Keine ärztliche Disziplin macht so sehr in Filmen und Literatur von sich reden, wie die Rechtsmedizin. Prof. Dr. Marcel A. Verhoff weiß warum. 

Prof. Verhoff, wieso ist die Rechtsmedizin so ein großes Thema in den Medien?
Daran sind wir Rechtsmediziner nicht ganz unschuldig. Ende des letzten Jahrtausends wurden einige Institute geschlossen. Die Deutsche Gesellschaft für Rechtsmedizin hat damals die Öffentlichkeit gesucht, um zu zeigen, wie wichtig es ist, bei Todesfällen ganz genau hinzuschauen. Seitdem rückt das Thema immer mehr ins Bewusstsein. Wir hatten das Glück, dass wir auf der Krimiwelle mitsurfen konnten.

Sie selbst tragen mit Ihrem Hobby tatkräftig dazu bei.
Ja, ich helfe Krimiautoren wie Jan Seghers oder Nele Neuhaus, aber auch Drehbuchschreibern, ihre Geschichten plausibel zu inszenieren. Ich habe auch beim Münster-„Tatort“, beim Frankfurter „Tatort“ und beim „Fall für zwei“ schon beraten.

Welche Fragen beantworten Sie da?
Es kann dann schon sein, dass ich am Set bin und Jan Josef Liefers Tipps gebe, wie er als Rechtsmediziner Boerne möglichst authentisch rüberkommt, oder der Maske zeige, wie eine Leiche geschminkt sein muss.

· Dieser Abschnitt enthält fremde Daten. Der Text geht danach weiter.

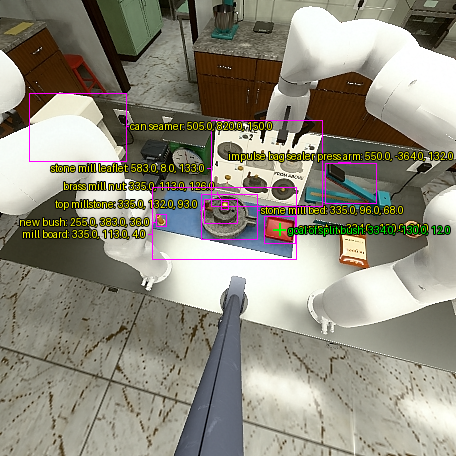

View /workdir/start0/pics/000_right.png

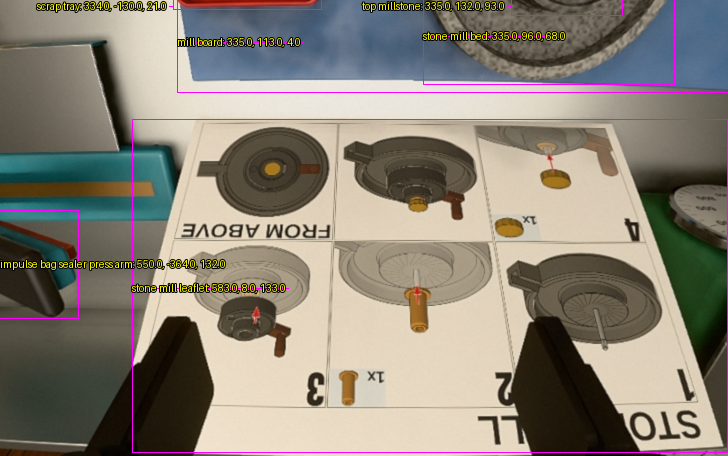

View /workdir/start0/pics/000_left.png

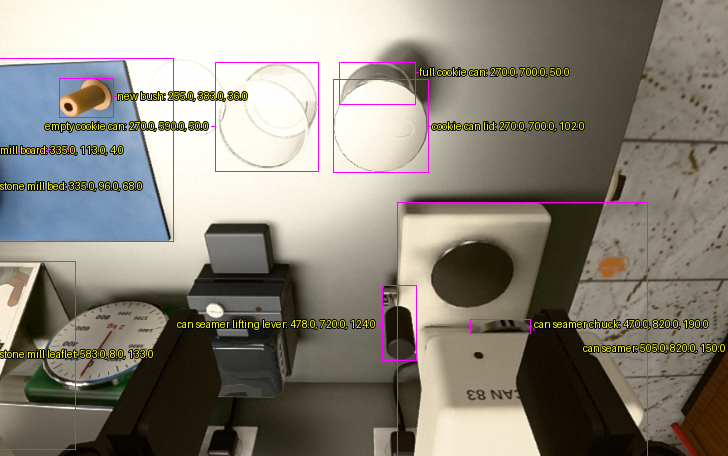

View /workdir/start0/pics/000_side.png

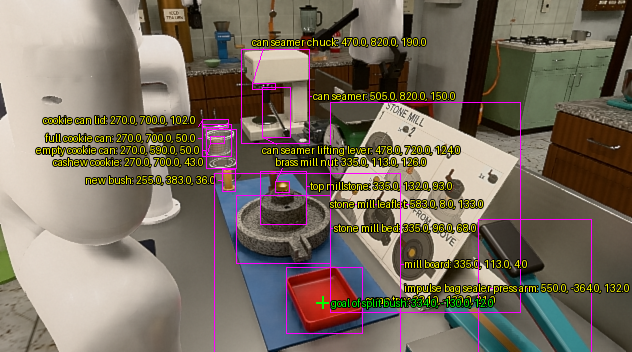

Wie nah kommt die Fiktion an die Realität heran?
Fernsehkrimis können schon ziemlich echt wirken, wenn die Regisseure ein paar No-Gos vermeiden: Rechtsmediziner ermitteln zum Beispiel niemals heimlich auf eigene Faust oder untersuchen einen Tatort in Privatkleidung. Auch von der exakten Bestimmung eines Todeszeitpunkts sind wir noch weit entfernt. Wenn ein Krimimediziner den auf die Minute benennen kann, beginnt die Märchenstunde.